I read this book years ago and loved it - it set me on the path of reading much more by David Quammen, and much more non-fiction in general. As the years have passed and I've become fuzzier on the details, I decided to reread it. My first thought, is that I am glad I read this when I was working on my dissertation and clearly had greater...patience...for the scientific aspects of the work. Which should not be taken to mean that it's entirely dry or dull - far from it. It is the case that there's more discourse around competing theories than I remembered and more hard science, but there are plenty of Quammen's own adventures, and all of it - from the hard science to the unlikely encounters - is rendered beautifully.
Interspersed with the hypotheses and journal article excerpts are the anecdotes of Quammen's own travels, the hilariously self-deprecating stories that led me to declare a decade ago that I wanted to *be* David Quammen when I grew up. As I read about him being mugged in Rio, for example, I could not help but think, "I should not be laughing this hard," and yet also recognize he's selected his words to have just that affect upon the reader. Obviously any author who writes of his half-hearted attempts to ensure he doesn't run into one of the world's deadliest serpents in Tasmania: "I place [my feet] as carefully, anyway, as a person can who's foolish enough to be hiking through the outback at night in cheap running shoes while wearing a headlamp that isn't turned on" is strongly suggesting the reader shouldn't take him too seriously.

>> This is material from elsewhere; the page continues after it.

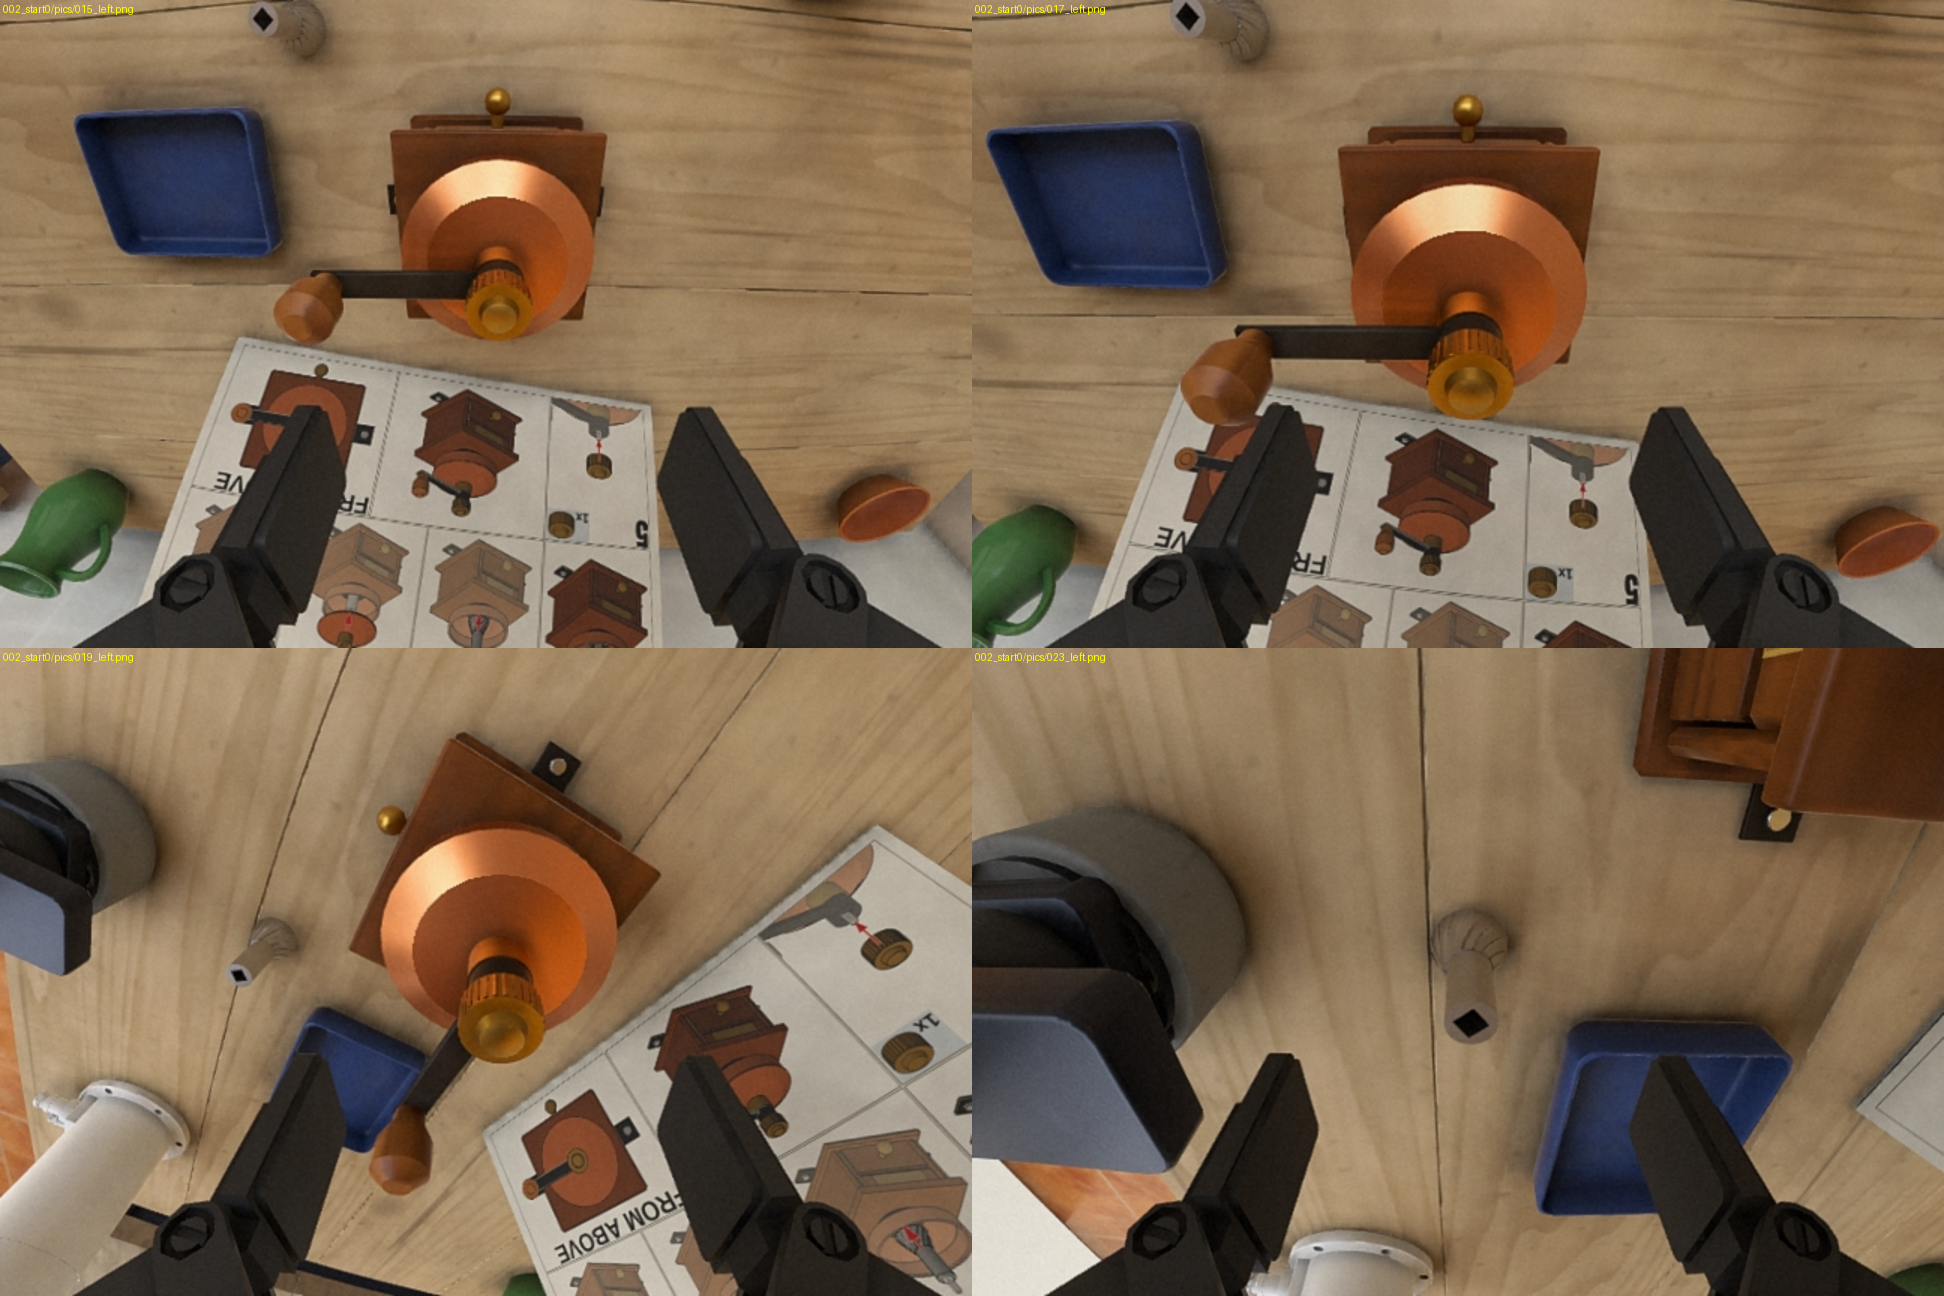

While the pendulum swings between hilarity and sobriety, Quammen is always deadly serious, and quietly poignant. It could hardly be otherwise when the recurrent themes are "insular evolution, for all its wondrousness, tends to be a one-way tunnel toward doom," or more succinctly, "islands are where species go to die." I was reminded more than once of Hariri's Sapiens, though Quammen was ahead of the game on the measure by which Homo sapiens were afflicting their damage on the planet by some twenty years. Quammen writes "what it has done here in Guam is precisely what Homo sapiens has done all over the planet: succeeded extravagantly at the expense of other species;" this sentiment is virtually the hypothesis around which Sapiens is written! (It's in the final pages where the parallels are most striking, though, particularly the observation that "the richness of the Earth's ecosystems might recover to previous levels within, oh, ten or twenty million years, assuming that Homo sapiens itself has meanwhile gone extinct too.") So there's the rub: to save the planet, we must eliminate ourselves.
More than the thoughts Quammen provokes, his prose remains the crown jewel of the book. Whether in the form of a quick turn-of-phrase tucked into a longer sentence (such as the description of something as a "gloriously improbably gambit"), or writing about a scientist who continues to believe that an animal is not quite extinct, despite what Quammen terms empirical discouragement ("that's what faith is: belief that transcends data," a beautifully concise observation with applicability far beyond luckless conservation officers), Quammen's writing remains among the best I have encountered. Questioning the accuracy of one's recollection, Quammen writes "There's surely some little human detail, incidental, piercingly vivid, so poignant that even memory chooses not to remember it." That line stopped me: what in my life had fallen into that category? What tiny details had I subconsciously judged so poignant that even memory chose not to remember?
But when the topic is the very survival of so many species - when the outcome, should we continue on the current trajectory can be only that "the world will be an emptier, lonelier place," - how can Song of the Dodo be imbued with anything other than poignancy and reflection? Whatever urgency Quammen felt as he researched and wrote this book in the 90s, that urgency is only greater today. For that reason, I find it a shame that Dodo has the heft of a doorstop: more people need to read these words, to consider what it means that "there are no hopeless cases, only people without hope and expensive cases," to weigh the value of flora and fauna against those of unrelenting development.